Abou Elkassim Britel è un cittadino italiano di origine marocchina vittima di sequestro, detenzione illegale e tortura nell’ambito delle famigerate extraordinary renditions della CIA. Britel liberato dopo 9 anni da innocente ci ha raccontato il suo incontro in Marocco con l’allora console a Casablanca Luca Attanasio.
Il 10 Marzo del 2002 è arrestato dalla polizia pakistana e torturato perché ritenuto “un combattente terrorista”. Dopo due mesi di interrogatori viene consegnato agli agenti della CIA che lo mettono su un volo charter diretto in Marocco. Qui, viene messo in isolamento e torturato per otto mesi e mezzo, durante i quali sono respinte le richieste di visita da parte del personale del locale Consolato italiano e dei familiari. Liberato senza capi d’imputazione nel febbraio del 2003, cerca con la moglie di ottenere dall’ambasciata italiana in Marocco i documenti per tornare in Italia, ma viene nuovamente arrestato al confine con la Spagna dalle autorità marocchine, detenuto senza processo, torturato e costretto a firmare una “confessione” che non ha mai letto e poi condannato a 15 anni di prigione assieme ad altre 1.400 persone sospettate di aver avuto un ruolo negli attentati suicidi a Casablanca del 16 maggio del 2003
Nel 2011, quasi 10 anni dopo, Britel è stato finalmente rilasciato dopo anni di proteste pacifiche e scioperi della fame in carcere ed è tornato in Italia libero da ogni carico e accusa in quanto anche il procedimento contro di lui in Italia è stato archiviato.
La testimonianza di Abou Elkassim Britel
In memoria di Luca Attanasio.
Ho conosciuto Luca come Console d’Italia a Casablanca in Marocco.
Vivevo in una condizione d’ingiustizia e fino allora le autorità italiane si erano occupate di me, cittadino italiano, con grande fatica e scarso impegno come una noiosa pratica burocratica.
Con Luca Attanasio tutto cambiò radicalmente.
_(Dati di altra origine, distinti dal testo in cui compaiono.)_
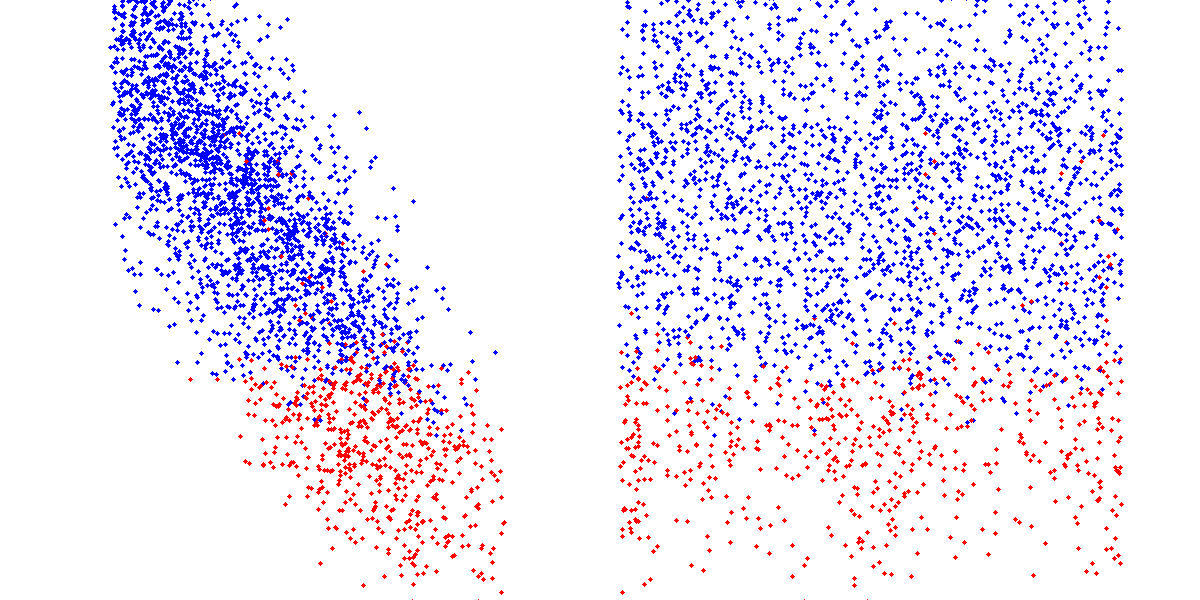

Si occupò personalmente di me, senza delegare a funzionari, facendomi sentire l’interesse per il mio caso.
Era una persona molto semplice, pronta all’amicizia e onesta. S’informava direttamente per formare la propria opinione. Non faceva pesare la sua funzione e manteneva le sue promesse.
Senza averne l’obbligo, mi rendeva visita e facilitò le visite di mia moglie dopo un trasferimento violento nel carcere di Kenitra.
Nell’aprile del 2011 mi fece rilasciare il passaporto che mi aveva promesso senza alcuna spesa.
S’impegnò per il nostro rientro in Italia accompagnandoci personalmente e con la sua macchina in aeroporto. Ci offrì anche la colazione e restò con noi per essere sicuro che partissimo senza problemi.
Un trattamento da cittadino italiano che non avevo ricevuto nel 2003 dall’ambasciata italiana a Rabat (e che ebbe gravissime conseguenze per me).
Le più sincere condoglianze ai suoi cari che hanno tanti motivi per essere fieri e orgogliosi di lui, dei buoni ricordi che ha lasciato e della sua generosità disinteressata.
Ho letto su La luce che Luca era diventato musulmano, e non esito a crederlo.
Tanti occidentali che si recano nei paesi musulmani – per un motivo o un altro – restano colpiti dall’ambiente e soprattutto dalle persone. Trovano accoglienza, simpatia, generosità, sincerità e sicurezza. Si sentono a casa loro, cosa che fa nascere il desiderio di stabilirsi lì e soprattutto la voglia di diventare come loro, cioè musulmani.
Ci sono persone che con gesti semplici rimangono nella nostra memoria e nonostante la loro scomparsa: Luca fa parte di esse, che Dio lo copra di misericordia.